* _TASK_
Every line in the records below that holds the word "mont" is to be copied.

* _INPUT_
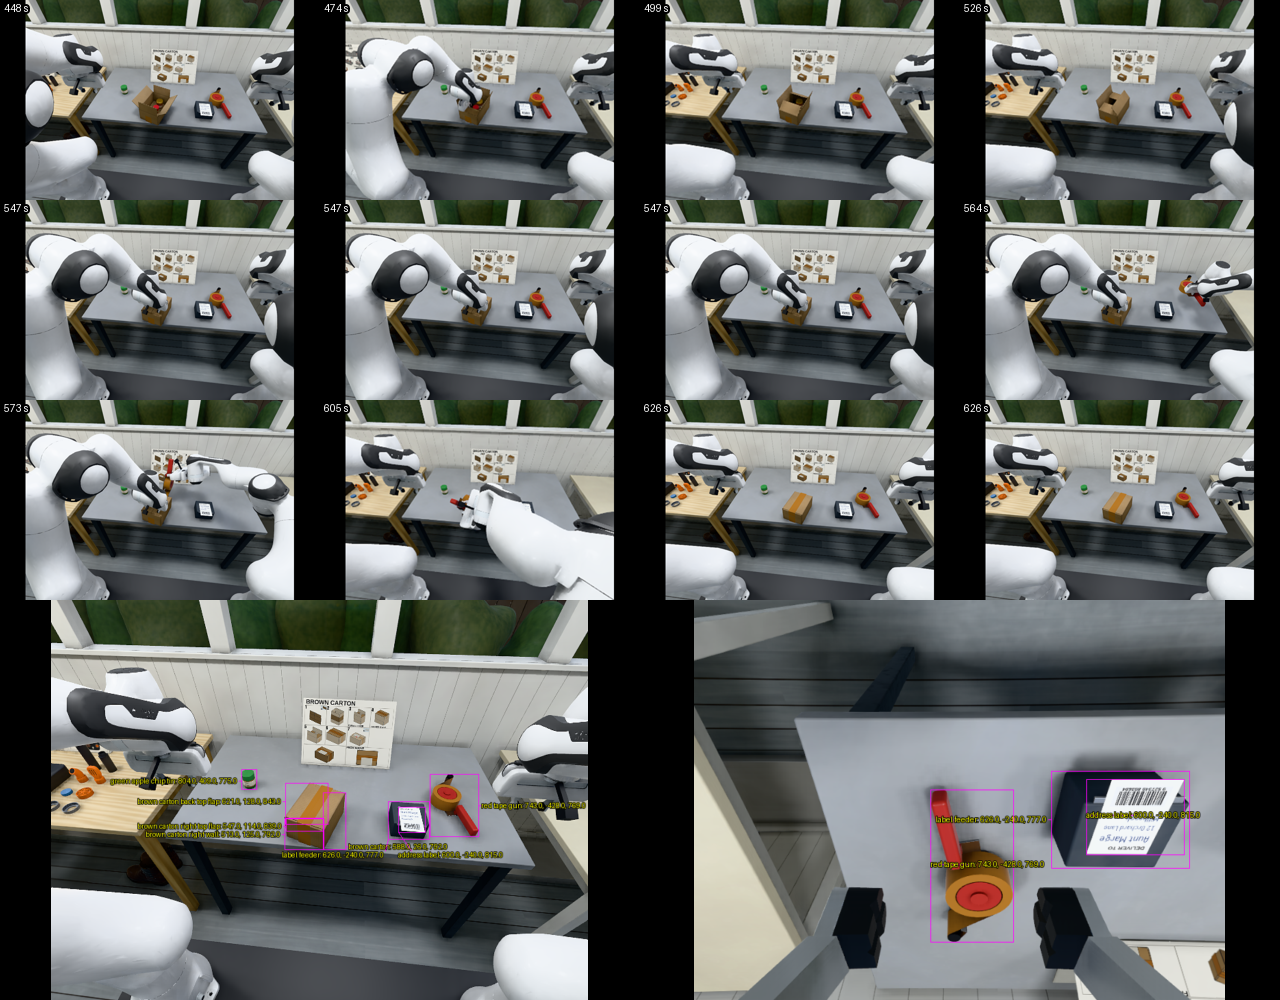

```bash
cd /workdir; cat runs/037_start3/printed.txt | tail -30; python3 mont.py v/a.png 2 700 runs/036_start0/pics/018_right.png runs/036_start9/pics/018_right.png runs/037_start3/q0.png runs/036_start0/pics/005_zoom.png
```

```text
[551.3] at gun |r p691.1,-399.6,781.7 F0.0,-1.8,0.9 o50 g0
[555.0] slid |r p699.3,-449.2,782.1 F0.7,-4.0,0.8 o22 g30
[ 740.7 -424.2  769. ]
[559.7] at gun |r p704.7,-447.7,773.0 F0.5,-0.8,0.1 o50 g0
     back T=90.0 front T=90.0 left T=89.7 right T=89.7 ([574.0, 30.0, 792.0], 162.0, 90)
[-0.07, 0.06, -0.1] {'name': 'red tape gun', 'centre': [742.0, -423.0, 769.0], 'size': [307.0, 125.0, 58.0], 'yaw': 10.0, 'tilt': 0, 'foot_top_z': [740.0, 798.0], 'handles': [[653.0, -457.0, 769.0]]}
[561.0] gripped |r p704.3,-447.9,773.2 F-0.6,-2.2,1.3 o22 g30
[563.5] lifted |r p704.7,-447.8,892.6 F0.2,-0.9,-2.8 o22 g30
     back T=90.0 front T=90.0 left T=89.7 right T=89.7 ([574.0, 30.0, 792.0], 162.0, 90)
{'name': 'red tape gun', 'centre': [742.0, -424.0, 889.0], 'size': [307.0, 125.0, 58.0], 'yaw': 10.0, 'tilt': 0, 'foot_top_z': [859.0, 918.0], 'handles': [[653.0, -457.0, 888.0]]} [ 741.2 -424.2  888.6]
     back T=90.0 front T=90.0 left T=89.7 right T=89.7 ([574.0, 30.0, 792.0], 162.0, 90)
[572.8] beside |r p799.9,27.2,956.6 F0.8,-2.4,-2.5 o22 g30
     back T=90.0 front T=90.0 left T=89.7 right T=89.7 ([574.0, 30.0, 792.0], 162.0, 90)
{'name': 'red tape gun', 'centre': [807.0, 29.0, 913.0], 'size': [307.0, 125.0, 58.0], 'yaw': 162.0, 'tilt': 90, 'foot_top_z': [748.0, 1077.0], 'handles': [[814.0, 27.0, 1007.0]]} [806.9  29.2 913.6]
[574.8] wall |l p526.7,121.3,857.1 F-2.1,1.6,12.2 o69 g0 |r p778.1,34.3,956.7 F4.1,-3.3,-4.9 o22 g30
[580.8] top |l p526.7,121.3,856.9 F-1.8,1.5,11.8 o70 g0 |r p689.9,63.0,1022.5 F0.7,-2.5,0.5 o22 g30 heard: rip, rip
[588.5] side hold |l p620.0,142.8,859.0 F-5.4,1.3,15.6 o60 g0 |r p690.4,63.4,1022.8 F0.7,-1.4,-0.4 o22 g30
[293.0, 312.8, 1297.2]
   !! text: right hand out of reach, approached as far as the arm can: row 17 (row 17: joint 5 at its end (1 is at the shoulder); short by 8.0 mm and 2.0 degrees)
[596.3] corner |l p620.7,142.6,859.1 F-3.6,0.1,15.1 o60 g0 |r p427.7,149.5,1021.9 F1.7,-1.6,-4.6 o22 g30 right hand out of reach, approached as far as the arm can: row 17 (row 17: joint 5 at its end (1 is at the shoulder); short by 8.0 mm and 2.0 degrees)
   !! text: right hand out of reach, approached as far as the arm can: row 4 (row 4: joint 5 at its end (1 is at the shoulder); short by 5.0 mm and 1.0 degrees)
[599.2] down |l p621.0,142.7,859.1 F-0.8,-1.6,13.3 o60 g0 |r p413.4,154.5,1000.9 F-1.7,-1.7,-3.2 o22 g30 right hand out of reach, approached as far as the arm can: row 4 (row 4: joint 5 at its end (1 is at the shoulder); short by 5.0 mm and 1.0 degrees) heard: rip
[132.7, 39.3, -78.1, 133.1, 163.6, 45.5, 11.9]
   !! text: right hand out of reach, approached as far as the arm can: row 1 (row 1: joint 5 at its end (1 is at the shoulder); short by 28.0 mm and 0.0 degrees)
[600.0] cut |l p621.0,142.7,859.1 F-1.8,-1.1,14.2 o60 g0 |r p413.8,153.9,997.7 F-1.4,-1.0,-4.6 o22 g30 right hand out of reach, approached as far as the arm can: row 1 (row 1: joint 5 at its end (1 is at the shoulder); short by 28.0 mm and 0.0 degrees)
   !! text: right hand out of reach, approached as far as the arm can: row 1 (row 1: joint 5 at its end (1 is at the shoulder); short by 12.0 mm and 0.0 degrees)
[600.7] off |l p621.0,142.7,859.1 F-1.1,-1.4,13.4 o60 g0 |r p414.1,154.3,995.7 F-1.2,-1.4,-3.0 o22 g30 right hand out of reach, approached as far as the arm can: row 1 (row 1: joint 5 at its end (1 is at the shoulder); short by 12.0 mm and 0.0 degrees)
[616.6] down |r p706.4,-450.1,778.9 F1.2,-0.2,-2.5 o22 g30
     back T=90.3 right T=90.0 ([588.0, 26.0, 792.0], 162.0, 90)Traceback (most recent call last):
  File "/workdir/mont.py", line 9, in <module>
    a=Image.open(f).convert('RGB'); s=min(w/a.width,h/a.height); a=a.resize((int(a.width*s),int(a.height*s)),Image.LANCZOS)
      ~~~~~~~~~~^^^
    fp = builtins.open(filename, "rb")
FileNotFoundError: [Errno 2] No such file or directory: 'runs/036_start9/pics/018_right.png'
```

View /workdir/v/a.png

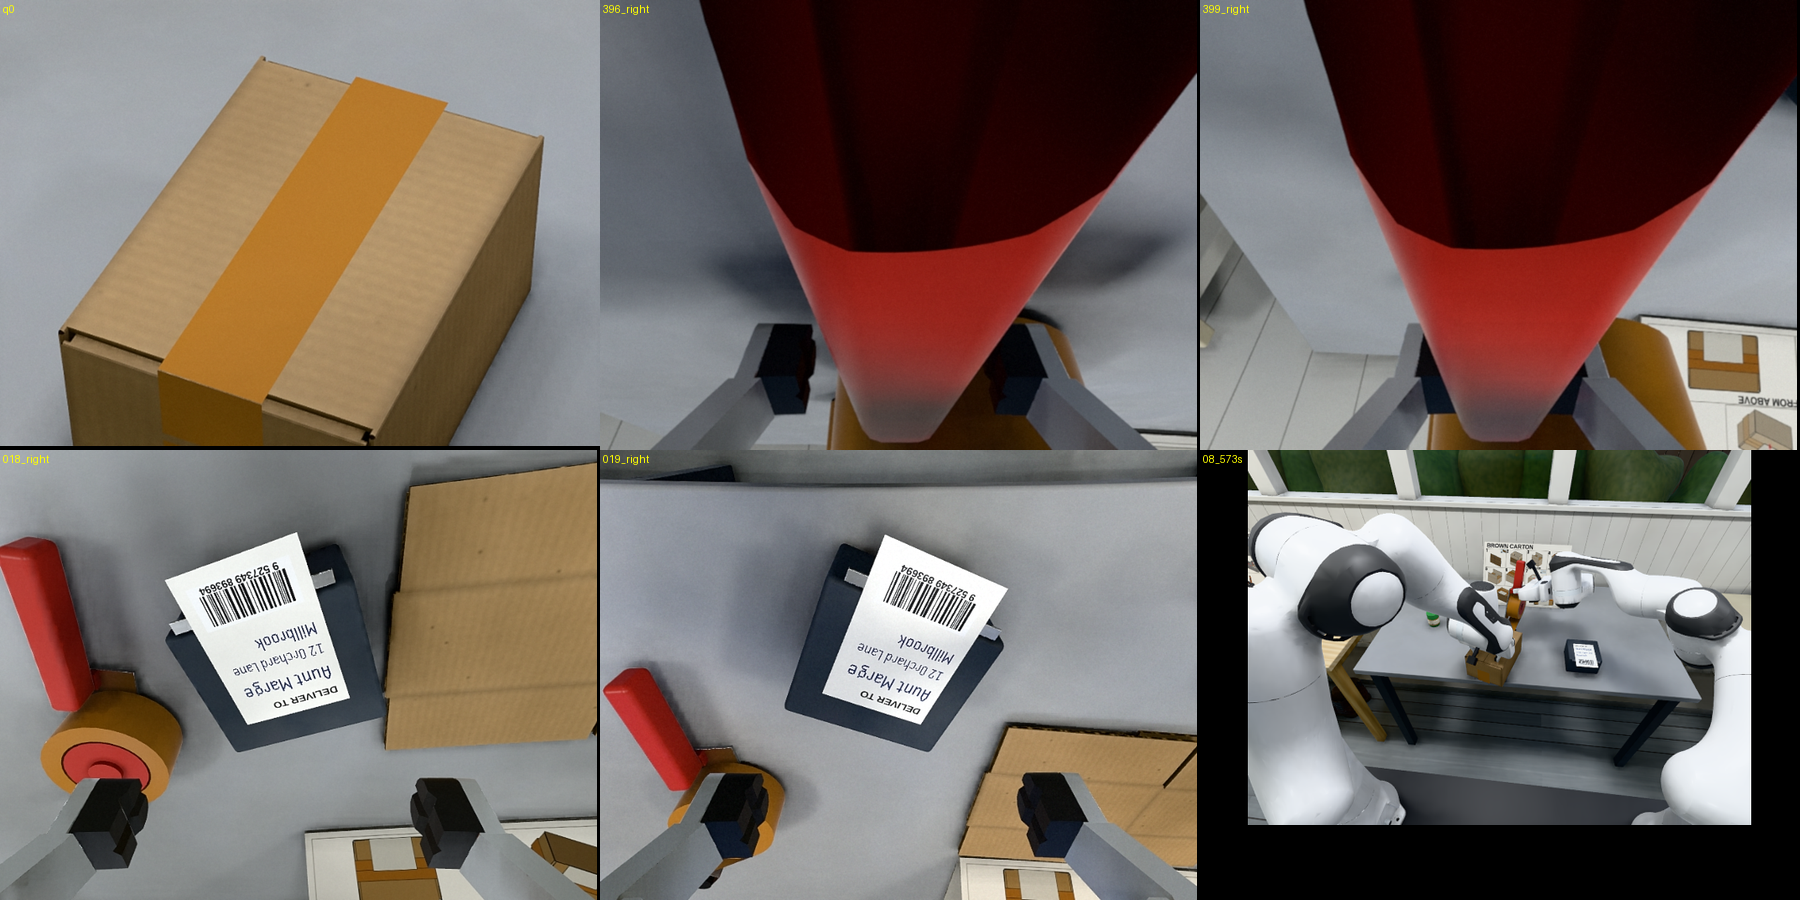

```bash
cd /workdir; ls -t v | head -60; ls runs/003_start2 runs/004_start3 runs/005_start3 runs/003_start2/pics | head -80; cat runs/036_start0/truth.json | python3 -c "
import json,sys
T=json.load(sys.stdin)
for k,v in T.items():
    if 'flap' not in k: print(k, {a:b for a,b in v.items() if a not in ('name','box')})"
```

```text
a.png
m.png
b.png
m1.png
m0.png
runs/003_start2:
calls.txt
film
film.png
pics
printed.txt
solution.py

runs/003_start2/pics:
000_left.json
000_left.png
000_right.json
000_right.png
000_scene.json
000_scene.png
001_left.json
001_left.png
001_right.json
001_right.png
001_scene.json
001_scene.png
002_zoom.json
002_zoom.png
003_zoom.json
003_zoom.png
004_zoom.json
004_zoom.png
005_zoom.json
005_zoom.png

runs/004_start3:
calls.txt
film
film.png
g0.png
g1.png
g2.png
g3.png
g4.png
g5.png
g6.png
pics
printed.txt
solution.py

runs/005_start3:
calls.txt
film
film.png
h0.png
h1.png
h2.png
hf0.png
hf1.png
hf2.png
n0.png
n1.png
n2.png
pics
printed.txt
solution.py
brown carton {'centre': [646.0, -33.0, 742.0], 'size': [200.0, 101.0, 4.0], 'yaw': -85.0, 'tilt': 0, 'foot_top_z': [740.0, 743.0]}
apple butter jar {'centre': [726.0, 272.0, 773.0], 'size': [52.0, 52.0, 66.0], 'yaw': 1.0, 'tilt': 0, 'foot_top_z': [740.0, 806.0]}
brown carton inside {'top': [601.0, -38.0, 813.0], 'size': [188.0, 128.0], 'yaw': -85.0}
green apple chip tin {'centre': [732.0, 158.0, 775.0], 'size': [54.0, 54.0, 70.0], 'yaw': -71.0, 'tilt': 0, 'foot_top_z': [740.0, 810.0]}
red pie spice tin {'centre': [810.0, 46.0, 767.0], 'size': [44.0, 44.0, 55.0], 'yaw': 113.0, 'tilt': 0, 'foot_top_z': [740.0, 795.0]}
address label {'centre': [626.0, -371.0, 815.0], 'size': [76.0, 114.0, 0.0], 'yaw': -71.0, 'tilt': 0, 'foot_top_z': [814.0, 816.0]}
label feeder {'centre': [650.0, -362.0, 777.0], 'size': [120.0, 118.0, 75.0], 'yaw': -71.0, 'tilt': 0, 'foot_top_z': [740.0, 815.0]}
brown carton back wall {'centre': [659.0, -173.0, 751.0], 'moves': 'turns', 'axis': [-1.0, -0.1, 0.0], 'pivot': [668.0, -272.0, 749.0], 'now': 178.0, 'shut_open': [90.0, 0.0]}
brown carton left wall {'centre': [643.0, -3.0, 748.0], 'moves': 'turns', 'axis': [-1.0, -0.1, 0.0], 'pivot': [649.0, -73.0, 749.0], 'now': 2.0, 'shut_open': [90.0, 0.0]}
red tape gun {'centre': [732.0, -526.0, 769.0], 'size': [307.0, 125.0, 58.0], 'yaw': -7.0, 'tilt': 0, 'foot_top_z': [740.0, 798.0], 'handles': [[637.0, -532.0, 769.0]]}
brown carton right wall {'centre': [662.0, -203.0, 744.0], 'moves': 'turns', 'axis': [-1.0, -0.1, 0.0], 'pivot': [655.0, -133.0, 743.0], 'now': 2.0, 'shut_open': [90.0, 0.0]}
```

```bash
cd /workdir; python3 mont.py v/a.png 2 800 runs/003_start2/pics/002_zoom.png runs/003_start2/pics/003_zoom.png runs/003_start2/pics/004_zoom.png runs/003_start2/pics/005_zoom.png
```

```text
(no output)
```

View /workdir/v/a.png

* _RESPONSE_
cd /workdir; cat runs/037_start3/printed.txt | tail -30; python3 mont.py v/a.png 2 700 runs/036_start0/pics/018_right.png runs/036_start9/pics/018_right.png runs/037_start3/q0.png runs/036_start0/pics/005_zoom.png
  File "/workdir/mont.py", line 9, in <module>
cd /workdir; python3 mont.py v/a.png 2 800 runs/003_start2/pics/002_zoom.png runs/003_start2/pics/003_zoom.png runs/003_start2/pics/004_zoom.png runs/003_start2/pics/005_zoom.png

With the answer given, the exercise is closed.